The year that was…
My Iowa colleagues have captured my imagination with their call for “a great clamoring,” which is, perhaps, a way to sum up our fervent fight for “together” in 2021. Because despite the pandemic, we managed to carve out substantial accomplishments in a community fashion, together in purpose. Yes, that, but also streamside, farmers market-side, Zoom-side, lake park bench-side, and occasionally – post-vaccinations -, café-side for some energetic planning with a purpose.
Taken together, here are some highlights to consider as we all turn the page on another year. But first….
“Thinking Like a Watershed” Tuesday, Jan.4 as Bloody Run goes to court
Our monthly web presentations starts anew at 7 p.m. Central with a critical update on the fight for the health of one of Iowa’s pristine waters threatened with a 11,600-head confinement beef operation. Do I have your attention? Here is the link to join this 30-minute presentation on the almost-eve of the Jan. 6 court date.
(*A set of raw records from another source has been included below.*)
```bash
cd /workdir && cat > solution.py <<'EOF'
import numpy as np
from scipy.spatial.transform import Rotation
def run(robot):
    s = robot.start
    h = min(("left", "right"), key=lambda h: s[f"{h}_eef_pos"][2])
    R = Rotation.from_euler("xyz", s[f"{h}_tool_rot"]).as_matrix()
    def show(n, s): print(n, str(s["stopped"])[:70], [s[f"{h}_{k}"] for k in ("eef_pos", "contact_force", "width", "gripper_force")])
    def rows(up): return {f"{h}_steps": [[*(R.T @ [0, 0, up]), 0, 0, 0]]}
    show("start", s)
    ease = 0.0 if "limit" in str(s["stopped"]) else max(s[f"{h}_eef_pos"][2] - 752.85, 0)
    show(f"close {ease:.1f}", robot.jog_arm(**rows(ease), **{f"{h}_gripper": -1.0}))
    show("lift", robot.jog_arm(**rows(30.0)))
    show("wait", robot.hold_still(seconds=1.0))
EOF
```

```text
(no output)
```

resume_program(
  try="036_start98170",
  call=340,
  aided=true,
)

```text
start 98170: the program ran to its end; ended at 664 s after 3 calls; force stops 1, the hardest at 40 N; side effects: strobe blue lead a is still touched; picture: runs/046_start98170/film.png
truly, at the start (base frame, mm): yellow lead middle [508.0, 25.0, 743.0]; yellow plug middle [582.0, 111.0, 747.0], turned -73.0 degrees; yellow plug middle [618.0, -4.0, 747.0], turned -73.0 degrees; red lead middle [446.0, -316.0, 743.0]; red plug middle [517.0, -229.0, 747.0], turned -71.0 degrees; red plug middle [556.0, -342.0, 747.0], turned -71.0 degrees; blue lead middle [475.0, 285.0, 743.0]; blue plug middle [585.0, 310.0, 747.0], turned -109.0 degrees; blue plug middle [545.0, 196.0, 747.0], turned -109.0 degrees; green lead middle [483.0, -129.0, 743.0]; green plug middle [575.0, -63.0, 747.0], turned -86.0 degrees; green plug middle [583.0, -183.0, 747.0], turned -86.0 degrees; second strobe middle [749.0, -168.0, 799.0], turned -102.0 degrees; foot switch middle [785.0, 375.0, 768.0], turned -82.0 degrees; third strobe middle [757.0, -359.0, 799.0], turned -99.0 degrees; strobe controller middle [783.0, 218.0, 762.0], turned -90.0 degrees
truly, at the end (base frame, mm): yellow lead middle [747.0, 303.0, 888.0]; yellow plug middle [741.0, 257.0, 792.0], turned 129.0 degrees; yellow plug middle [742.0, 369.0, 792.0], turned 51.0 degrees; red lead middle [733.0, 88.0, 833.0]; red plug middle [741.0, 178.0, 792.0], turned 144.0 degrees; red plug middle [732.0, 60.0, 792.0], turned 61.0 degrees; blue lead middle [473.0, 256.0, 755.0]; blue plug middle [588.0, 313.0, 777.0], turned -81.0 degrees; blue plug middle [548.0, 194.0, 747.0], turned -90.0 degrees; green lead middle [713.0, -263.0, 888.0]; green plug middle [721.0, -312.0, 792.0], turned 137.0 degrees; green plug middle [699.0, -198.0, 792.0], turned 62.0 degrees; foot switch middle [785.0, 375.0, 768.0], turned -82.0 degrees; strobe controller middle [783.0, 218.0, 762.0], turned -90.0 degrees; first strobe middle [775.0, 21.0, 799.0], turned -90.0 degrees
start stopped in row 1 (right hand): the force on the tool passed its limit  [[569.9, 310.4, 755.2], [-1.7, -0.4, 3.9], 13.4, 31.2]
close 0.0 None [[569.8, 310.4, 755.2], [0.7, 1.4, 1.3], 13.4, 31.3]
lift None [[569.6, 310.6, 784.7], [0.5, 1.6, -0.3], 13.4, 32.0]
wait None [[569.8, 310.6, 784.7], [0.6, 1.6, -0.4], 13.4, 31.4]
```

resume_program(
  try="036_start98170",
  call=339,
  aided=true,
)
Steve will fill us in on the details of Supreme Beef’s facility and their blatantly flawed Nutrient Management Plan. The feedlot expansion is sited in Iowa’s delicate karst topography and evidence suggests that state officials, elected and otherwise, are facilitating an environmental pass that will result in the degradation of Bloody Run. If we can’t SAVE Bloody Run, a state – designated outstanding water, is there any hope for water quality in Iowa and beyond?
Besides being an avid angler, Steve has an extensive background in water quality policy issues. He retired from Iowa State University as the manager of the Chemical Instrumentation Facility and has spent the past 25 years working to improve water quality in Iowa. He is best known for efforts related to development and implementation of proper Clean Water Act standards for Iowa. He brings a strong science background and a willingness to understand “the devil in the details” of water quality standards and AFO regulations.
A Great Clamoring of 2021
We do this work with our partners to date
Cannon River Watershed Partnership
Dairy Grazing Apprenticeship
IWLA chapters in Winona, Austin, Owatonna
Land Stewardship Project
League of Women Voters/Upper Mississippi River Region (UMRR)
Midwest Perennial Forage Working Group/Green Lands Blue Waters and all collaborators
National Trout Center
Sustainable Farmers Association of Minnesota
universities – University of MN, Minnesota State College Southeast, Winona State University, St. Mary’s
University of Minnesota
Winona Farmers Market
❖ Save Our Streams (SOS) stream teams – training, monitoring site selection, and team organization in collaboration with local partners and the national IWLA program; expanded (8) monitoring sites, kit upkeep, team coordination, Clean Water Hub data, citizen science at work.
❖ Water/Public engagement – SOS to the Winona Farmers Market for hands-on education and palpable synergy between SOS and the Winona Will Dilg chapter via an Endowment grant.
❖ Water Quality Monitoring with a Purpose – Weekly summer sampling project in the Iowa reaches of the Cedar River Watershed to conduct an E. coli source survey after training by the Austin chapter; human fecal matter was identified by DNA analysis at 2 of 20 sites monitored by 3 teams from 3 county chapters plus students and some resource agents. An Endowment grant by Minnesota and in-kind staffing by UMRI provided all supplies and UMRI staff and Austin leaders wrote the training protocol and final report. The methods and results are finding “legs” at national and state levels.
❖ “Thinking Like a Watershed” – web series to give voice to critical local issues during monthly online presentations open to all; chiefly organized by Iowa UMRI staff with assistance from and co-organization by Minnesota staff. It draws a national audience. See above for the 2022 start on Jan. 4 at 7 p.m. Central.
❖ Publications on soil, water, grazing, conservation – 2 publications co-written as part of the Midwest Perennial Forage Working Group a part of Green Lands Blue Waters, the peer-reviewed article and this infographic on “Perennial Forage for Infrastructure Protection.”
❖ Movement in the Minnesota River Basin to successfully challenge ditch drainage projects on grounds of water quality and quantity concerns.
Getting Started in 2022
❖ Build on SOS monitoring sites, team participation, public education to add data and citizen science engagement to water protection campaigns
❖ Build a water- and soil-driven partnership in the Driftless Area of Minnesota
❖ Collaborative work with newly revived Will Dilg chapter
❖ Non-operating landowner series (virtual) in partnership with UMRI Iowa staff
❖ Active organizing of “Thinking Like a Watershed” web series in collaboration with UMRI Iowa staff
❖ Minnesota River Basin collaborations to address the process and reality of ditch drainage proposals.